The third point to consider is that Selgin repeatedly emphasizes that his somewhat skeptical take on the recovery aspects of the New Deal do not constitute a negative judgment of the overall program, which included relief and reform. One could easily conclude that the New Deal was a net plus due to lasting reforms such as the Social Security Act and the SEC, as well as relief programs for the unemployed, even if it failed to produce a satisfactory recovery in production and employment.
It’s also worth considering the fact that during the (milder) Great Recession of 2008-09, which is the modern slump that most resembles the Great Depression, neither Democratic politicians nor center-left economists seemed all that interested in creating another New Deal. Instead of cartelization of the economy, they opted for policies rejected by FDR, such as fiscal stimulus and “printing money” (i.e., QE). If FDR’s New Deal was effective, why wasn’t it repeated in 2009?
This book is not at all the sort of polemic that some center-left readers might imagine. It’s perfectly OK to view FDR as a liberal hero who won WWII, saved us from fascism, and helped to create a more humane society though various social insurance programs, and still regard the New Deal as being ineffective in promoting recovery. After all, most other developed economies recovered more quickly than the US, with the notable exception of France, which had an even more dysfunctional NIRA-type program.
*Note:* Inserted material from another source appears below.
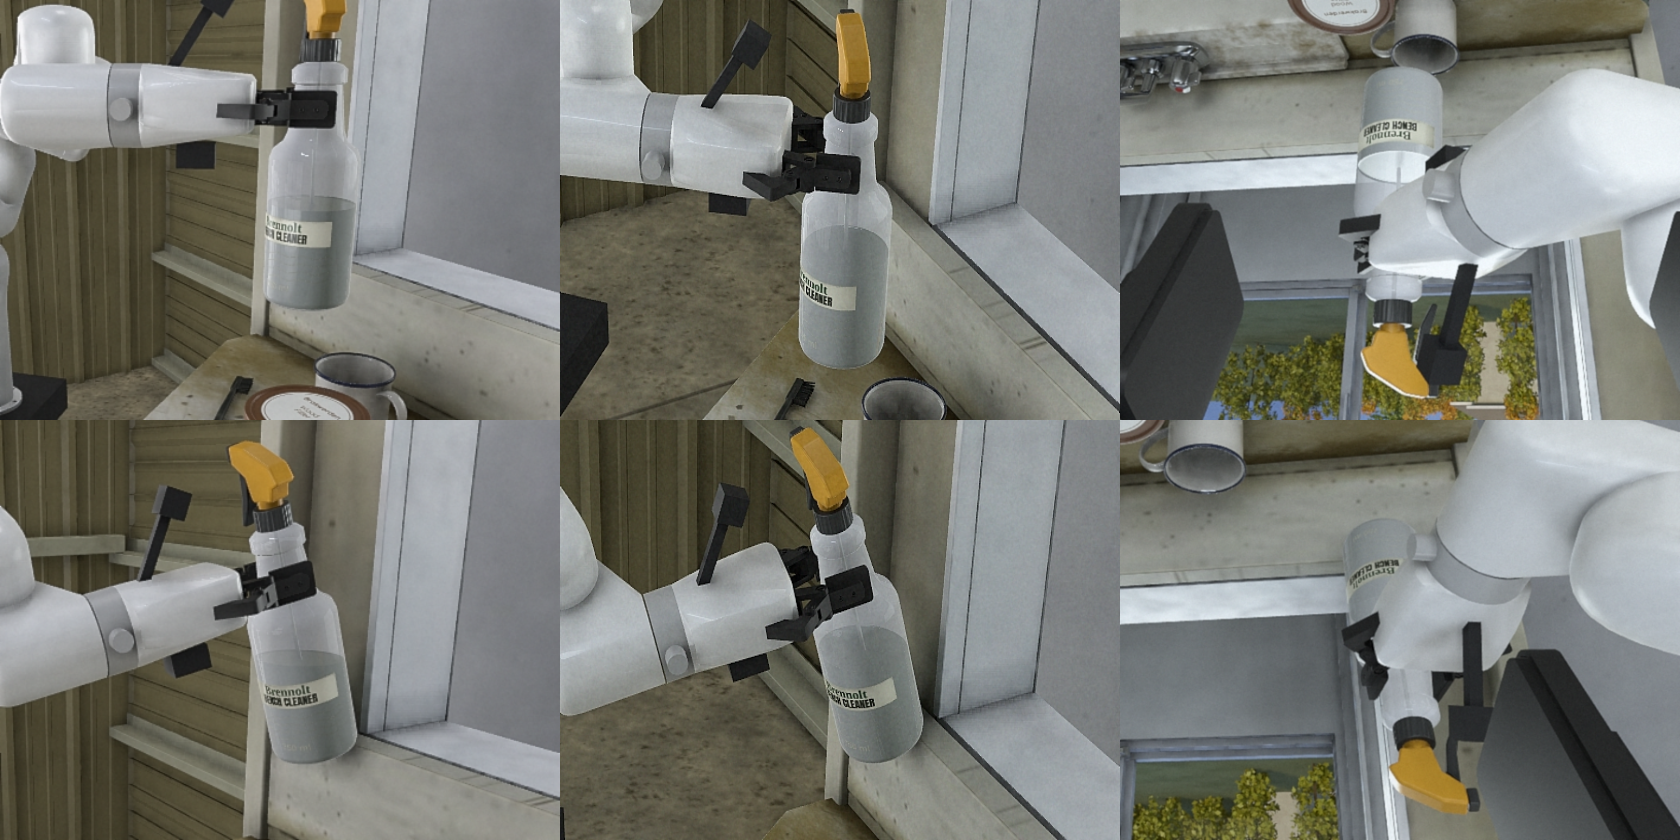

Many years ago, some progressives gave James Hamilton a hard time for arguing that the New Deal programs like the AAA and the NIRA were counterproductive. Here’s how he responded:
I openly confess to believing that government policies that were explicitly designed to limit manufacturing, agricultural, and mining output may indeed have had the effect of limiting manufacturing, agricultural, and mining output.
PS. While reading False Dawn, I kept thinking about various aspects of the Roosevelt presidency:
A president that rejects classical liberal arguments for free markets and won’t give up on his favorite cartelization policies, despite doubts about their effectiveness even among his supporters.
A president who had some major setbacks in the courts and the media, and starts out his second term looking for revenge.
A president with a few authoritarian tendencies, like a desire to pack the Supreme Court.
A president that likes to needle his critics, to be a troll.
A president that blames others for his failures, pointing to dark forces like “economic royalists” and a “capital strike”.
Hmmm . . .
There seems to be a persistent human obsession with the idea of a "real" money that depends on fantasies like a rigid gold standard, labor theory of value, proof of work for digital currency(!), etc...that can lead to periods of ruination. This way of thinking is contrary to the amazing stability and flexibility of a modern fiat money system that concentrates on nominal prices where price levels can be adjusted immediately based on market conditions. It's hard to blame FDR and other people from that era for the nostalgia associated with a "real" money system. They didn't grasp that they were already living in a nominal future.
To be fair, DJT has just appointed justices as vacancies have arisen. Roosevelt wanted to expand the size of the court to obtain the rulings he wanted.